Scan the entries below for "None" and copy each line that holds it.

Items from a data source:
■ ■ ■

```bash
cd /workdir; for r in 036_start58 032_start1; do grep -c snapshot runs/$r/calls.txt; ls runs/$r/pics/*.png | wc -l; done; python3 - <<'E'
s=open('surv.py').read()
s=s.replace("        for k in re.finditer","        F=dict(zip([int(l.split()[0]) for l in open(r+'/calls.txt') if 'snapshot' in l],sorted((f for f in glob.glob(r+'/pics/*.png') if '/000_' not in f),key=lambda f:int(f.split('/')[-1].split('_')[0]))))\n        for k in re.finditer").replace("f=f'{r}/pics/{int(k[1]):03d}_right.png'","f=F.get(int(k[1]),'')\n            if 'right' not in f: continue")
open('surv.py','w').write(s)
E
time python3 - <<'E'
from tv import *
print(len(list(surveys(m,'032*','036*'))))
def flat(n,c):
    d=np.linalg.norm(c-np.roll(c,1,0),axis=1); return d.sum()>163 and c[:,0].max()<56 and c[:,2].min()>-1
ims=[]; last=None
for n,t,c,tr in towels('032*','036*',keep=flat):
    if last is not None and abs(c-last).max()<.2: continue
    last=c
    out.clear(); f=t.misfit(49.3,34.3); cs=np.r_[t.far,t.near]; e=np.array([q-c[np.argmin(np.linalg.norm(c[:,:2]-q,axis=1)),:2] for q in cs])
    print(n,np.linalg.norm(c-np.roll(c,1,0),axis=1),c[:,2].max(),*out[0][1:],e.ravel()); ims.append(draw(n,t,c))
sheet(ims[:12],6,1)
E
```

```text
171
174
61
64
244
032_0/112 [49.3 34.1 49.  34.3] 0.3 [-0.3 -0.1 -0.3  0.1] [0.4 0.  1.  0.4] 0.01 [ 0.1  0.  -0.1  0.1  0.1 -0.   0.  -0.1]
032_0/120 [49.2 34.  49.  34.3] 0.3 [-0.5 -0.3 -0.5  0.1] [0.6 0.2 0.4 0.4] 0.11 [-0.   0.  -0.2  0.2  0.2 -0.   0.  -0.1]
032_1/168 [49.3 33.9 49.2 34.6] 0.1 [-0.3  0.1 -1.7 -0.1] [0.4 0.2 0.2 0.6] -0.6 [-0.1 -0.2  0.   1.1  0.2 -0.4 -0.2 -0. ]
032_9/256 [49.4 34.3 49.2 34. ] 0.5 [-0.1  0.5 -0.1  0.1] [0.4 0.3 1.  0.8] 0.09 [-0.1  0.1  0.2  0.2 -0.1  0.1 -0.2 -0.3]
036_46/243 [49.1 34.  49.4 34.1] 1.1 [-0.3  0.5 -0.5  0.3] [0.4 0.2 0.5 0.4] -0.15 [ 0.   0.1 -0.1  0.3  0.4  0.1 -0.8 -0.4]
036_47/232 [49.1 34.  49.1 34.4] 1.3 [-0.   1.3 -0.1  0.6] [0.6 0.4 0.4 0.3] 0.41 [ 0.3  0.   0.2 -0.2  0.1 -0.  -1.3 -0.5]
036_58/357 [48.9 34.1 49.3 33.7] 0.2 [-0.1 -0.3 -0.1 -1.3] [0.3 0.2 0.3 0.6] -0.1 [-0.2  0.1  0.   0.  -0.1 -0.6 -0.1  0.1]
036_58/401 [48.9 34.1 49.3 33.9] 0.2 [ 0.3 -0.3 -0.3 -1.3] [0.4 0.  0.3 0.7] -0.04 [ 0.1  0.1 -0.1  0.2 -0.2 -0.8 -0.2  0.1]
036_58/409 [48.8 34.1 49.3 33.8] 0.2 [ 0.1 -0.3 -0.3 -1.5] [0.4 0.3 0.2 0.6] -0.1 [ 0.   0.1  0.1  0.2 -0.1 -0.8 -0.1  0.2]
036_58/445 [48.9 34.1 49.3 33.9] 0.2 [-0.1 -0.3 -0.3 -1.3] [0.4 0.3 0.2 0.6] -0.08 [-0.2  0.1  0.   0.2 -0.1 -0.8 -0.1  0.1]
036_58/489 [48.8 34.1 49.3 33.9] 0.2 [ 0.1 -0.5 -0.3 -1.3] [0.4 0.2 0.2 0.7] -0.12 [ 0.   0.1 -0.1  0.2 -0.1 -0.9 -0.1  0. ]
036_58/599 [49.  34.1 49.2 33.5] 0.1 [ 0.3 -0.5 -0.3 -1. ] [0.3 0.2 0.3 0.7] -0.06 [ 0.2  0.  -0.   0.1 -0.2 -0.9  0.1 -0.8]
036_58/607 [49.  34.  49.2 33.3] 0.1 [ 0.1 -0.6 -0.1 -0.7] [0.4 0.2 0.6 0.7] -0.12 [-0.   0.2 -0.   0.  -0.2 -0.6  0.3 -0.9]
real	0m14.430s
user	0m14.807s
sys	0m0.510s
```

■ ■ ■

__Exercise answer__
ims=[]; last=None
    if last is not None and abs(c-last).max()<.2: continue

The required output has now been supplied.